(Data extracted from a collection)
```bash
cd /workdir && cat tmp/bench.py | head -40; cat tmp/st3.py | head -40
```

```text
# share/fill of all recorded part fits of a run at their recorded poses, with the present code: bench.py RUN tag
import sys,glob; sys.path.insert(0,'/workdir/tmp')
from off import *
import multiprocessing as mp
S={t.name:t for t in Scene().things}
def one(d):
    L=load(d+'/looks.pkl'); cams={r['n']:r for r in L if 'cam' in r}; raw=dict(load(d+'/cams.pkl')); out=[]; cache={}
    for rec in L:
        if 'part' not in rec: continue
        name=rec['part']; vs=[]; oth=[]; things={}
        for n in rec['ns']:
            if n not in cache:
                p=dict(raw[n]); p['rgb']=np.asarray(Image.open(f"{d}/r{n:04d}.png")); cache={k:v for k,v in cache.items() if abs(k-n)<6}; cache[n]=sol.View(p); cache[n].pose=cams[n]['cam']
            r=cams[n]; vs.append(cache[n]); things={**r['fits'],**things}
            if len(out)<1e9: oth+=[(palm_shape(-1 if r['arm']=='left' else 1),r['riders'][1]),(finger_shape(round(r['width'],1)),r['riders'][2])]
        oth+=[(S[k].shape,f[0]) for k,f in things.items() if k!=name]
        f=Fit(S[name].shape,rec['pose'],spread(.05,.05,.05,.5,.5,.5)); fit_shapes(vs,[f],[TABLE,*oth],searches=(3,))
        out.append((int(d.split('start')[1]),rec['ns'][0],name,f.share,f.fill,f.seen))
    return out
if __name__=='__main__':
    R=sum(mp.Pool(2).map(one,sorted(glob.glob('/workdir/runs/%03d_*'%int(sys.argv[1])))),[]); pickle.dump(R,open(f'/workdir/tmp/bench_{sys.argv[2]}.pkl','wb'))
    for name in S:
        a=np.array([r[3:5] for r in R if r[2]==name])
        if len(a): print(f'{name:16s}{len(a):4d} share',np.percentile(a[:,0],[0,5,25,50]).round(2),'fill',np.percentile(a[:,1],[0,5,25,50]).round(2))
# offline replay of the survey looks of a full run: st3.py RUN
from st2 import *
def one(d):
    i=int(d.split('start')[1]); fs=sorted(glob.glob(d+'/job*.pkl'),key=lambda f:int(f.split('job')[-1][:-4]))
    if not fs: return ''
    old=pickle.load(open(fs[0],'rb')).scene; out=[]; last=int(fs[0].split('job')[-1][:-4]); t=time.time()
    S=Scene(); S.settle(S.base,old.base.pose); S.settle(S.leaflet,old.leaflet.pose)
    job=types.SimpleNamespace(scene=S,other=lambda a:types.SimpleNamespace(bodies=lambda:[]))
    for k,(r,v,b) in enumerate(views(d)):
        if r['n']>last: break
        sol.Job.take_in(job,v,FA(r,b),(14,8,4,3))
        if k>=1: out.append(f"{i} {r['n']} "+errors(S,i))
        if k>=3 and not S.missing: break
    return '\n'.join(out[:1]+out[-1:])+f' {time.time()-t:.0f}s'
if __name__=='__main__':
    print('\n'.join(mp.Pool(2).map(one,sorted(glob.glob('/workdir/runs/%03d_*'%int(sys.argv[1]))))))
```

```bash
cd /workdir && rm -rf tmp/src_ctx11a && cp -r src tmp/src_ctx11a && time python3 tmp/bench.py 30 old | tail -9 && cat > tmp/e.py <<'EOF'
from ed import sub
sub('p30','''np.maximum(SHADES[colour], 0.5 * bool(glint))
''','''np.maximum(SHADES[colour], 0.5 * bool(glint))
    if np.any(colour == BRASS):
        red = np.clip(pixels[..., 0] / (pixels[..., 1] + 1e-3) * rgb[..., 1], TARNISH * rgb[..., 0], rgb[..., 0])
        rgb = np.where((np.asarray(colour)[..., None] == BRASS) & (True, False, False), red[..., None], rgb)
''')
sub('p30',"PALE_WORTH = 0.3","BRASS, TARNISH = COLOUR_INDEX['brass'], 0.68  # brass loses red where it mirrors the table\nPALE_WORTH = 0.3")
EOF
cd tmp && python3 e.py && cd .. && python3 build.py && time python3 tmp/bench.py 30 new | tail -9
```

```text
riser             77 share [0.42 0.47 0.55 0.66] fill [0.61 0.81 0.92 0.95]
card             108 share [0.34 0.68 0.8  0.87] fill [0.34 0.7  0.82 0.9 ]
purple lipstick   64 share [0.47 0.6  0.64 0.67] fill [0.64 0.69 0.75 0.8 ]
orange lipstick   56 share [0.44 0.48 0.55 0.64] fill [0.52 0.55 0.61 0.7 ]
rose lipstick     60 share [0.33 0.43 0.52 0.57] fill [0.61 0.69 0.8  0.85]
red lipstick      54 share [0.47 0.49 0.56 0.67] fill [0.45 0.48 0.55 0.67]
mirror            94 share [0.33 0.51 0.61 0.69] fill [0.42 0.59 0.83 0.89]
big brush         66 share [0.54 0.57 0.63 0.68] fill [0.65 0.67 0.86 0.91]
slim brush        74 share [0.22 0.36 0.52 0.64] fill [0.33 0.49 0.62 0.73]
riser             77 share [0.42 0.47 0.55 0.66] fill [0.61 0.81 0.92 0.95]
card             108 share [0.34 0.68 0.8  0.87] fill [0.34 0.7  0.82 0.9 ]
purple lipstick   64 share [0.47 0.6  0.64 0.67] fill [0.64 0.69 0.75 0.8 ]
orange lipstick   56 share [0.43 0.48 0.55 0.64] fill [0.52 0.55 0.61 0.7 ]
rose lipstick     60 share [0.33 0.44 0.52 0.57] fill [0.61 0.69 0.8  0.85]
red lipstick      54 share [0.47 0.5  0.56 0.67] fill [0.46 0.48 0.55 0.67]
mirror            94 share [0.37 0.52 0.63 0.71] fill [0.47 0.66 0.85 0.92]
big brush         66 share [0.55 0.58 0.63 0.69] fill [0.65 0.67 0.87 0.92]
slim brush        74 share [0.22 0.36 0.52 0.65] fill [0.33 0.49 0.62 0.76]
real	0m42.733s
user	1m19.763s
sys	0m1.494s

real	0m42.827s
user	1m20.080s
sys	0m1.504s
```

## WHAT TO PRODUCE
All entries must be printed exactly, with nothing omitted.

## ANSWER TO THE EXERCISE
```bash
cd /workdir && cat tmp/bench.py | head -40; cat tmp/st3.py | head -40
```

```text
# share/fill of all recorded part fits of a run at their recorded poses, with the present code: bench.py RUN tag
import sys,glob; sys.path.insert(0,'/workdir/tmp')
from off import *
import multiprocessing as mp
S={t.name:t for t in Scene().things}
def one(d):
    L=load(d+'/looks.pkl'); cams={r['n']:r for r in L if 'cam' in r}; raw=dict(load(d+'/cams.pkl')); out=[]; cache={}
    for rec in L:
        if 'part' not in rec: continue
        name=rec['part']; vs=[]; oth=[]; things={}
        for n in rec['ns']:
            if n not in cache:
                p=dict(raw[n]); p['rgb']=np.asarray(Image.open(f"{d}/r{n:04d}.png")); cache={k:v for k,v in cache.items() if abs(k-n)<6}; cache[n]=sol.View(p); cache[n].pose=cams[n]['cam']
            r=cams[n]; vs.append(cache[n]); things={**r['fits'],**things}
            if len(out)<1e9: oth+=[(palm_shape(-1 if r['arm']=='left' else 1),r['riders'][1]),(finger_shape(round(r['width'],1)),r['riders'][2])]
        oth+=[(S[k].shape,f[0]) for k,f in things.items() if k!=name]
        f=Fit(S[name].shape,rec['pose'],spread(.05,.05,.05,.5,.5,.5)); fit_shapes(vs,[f],[TABLE,*oth],searches=(3,))
        out.append((int(d.split('start')[1]),rec['ns'][0],name,f.share,f.fill,f.seen))
    return out
if __name__=='__main__':
    R=sum(mp.Pool(2).map(one,sorted(glob.glob('/workdir/runs/%03d_*'%int(sys.argv[1])))),[]); pickle.dump(R,open(f'/workdir/tmp/bench_{sys.argv[2]}.pkl','wb'))
    for name in S:
        a=np.array([r[3:5] for r in R if r[2]==name])
        if len(a): print(f'{name:16s}{len(a):4d} share',np.percentile(a[:,0],[0,5,25,50]).round(2),'fill',np.percentile(a[:,1],[0,5,25,50]).round(2))
# offline replay of the survey looks of a full run: st3.py RUN
from st2 import *
def one(d):
    i=int(d.split('start')[1]); fs=sorted(glob.glob(d+'/job*.pkl'),key=lambda f:int(f.split('job')[-1][:-4]))
    if not fs: return ''
    old=pickle.load(open(fs[0],'rb')).scene; out=[]; last=int(fs[0].split('job')[-1][:-4]); t=time.time()
    S=Scene(); S.settle(S.base,old.base.pose); S.settle(S.leaflet,old.leaflet.pose)
    job=types.SimpleNamespace(scene=S,other=lambda a:types.SimpleNamespace(bodies=lambda:[]))
    for k,(r,v,b) in enumerate(views(d)):
        if r['n']>last: break
        sol.Job.take_in(job,v,FA(r,b),(14,8,4,3))
        if k>=1: out.append(f"{i} {r['n']} "+errors(S,i))
        if k>=3 and not S.missing: break
    return '\n'.join(out[:1]+out[-1:])+f' {time.time()-t:.0f}s'
if __name__=='__main__':
    print('\n'.join(mp.Pool(2).map(one,sorted(glob.glob('/workdir/runs/%03d_*'%int(sys.argv[1]))))))
```

```bash
cd /workdir && rm -rf tmp/src_ctx11a && cp -r src tmp/src_ctx11a && time python3 tmp/bench.py 30 old | tail -9 && cat > tmp/e.py <<'EOF'
from ed import sub
sub('p30','''np.maximum(SHADES[colour], 0.5 * bool(glint))
''','''np.maximum(SHADES[colour], 0.5 * bool(glint))
    if np.any(colour == BRASS):
        red = np.clip(pixels[..., 0] / (pixels[..., 1] + 1e-3) * rgb[..., 1], TARNISH * rgb[..., 0], rgb[..., 0])
        rgb = np.where((np.asarray(colour)[..., None] == BRASS) & (True, False, False), red[..., None], rgb)
''')
sub('p30',"PALE_WORTH = 0.3","BRASS, TARNISH = COLOUR_INDEX['brass'], 0.68  # brass loses red where it mirrors the table\nPALE_WORTH = 0.3")
EOF
cd tmp && python3 e.py && cd .. && python3 build.py && time python3 tmp/bench.py 30 new | tail -9
```

```text
riser             77 share [0.42 0.47 0.55 0.66] fill [0.61 0.81 0.92 0.95]
card             108 share [0.34 0.68 0.8  0.87] fill [0.34 0.7  0.82 0.9 ]
purple lipstick   64 share [0.47 0.6  0.64 0.67] fill [0.64 0.69 0.75 0.8 ]
orange lipstick   56 share [0.44 0.48 0.55 0.64] fill [0.52 0.55 0.61 0.7 ]
rose lipstick     60 share [0.33 0.43 0.52 0.57] fill [0.61 0.69 0.8  0.85]
red lipstick      54 share [0.47 0.49 0.56 0.67] fill [0.45 0.48 0.55 0.67]
mirror            94 share [0.33 0.51 0.61 0.69] fill [0.42 0.59 0.83 0.89]
big brush         66 share [0.54 0.57 0.63 0.68] fill [0.65 0.67 0.86 0.91]
slim brush        74 share [0.22 0.36 0.52 0.64] fill [0.33 0.49 0.62 0.73]
riser             77 share [0.42 0.47 0.55 0.66] fill [0.61 0.81 0.92 0.95]
card             108 share [0.34 0.68 0.8  0.87] fill [0.34 0.7  0.82 0.9 ]
purple lipstick   64 share [0.47 0.6  0.64 0.67] fill [0.64 0.69 0.75 0.8 ]
orange lipstick   56 share [0.43 0.48 0.55 0.64] fill [0.52 0.55 0.61 0.7 ]
rose lipstick     60 share [0.33 0.44 0.52 0.57] fill [0.61 0.69 0.8  0.85]
red lipstick      54 share [0.47 0.5  0.56 0.67] fill [0.46 0.48 0.55 0.67]
mirror            94 share [0.37 0.52 0.63 0.71] fill [0.47 0.66 0.85 0.92]
big brush         66 share [0.55 0.58 0.63 0.69] fill [0.65 0.67 0.87 0.92]
slim brush        74 share [0.22 0.36 0.52 0.65] fill [0.33 0.49 0.62 0.76]
real	0m42.733s
user	1m19.763s
sys	0m1.494s

real	0m42.827s
user	1m20.080s
sys	0m1.504s
```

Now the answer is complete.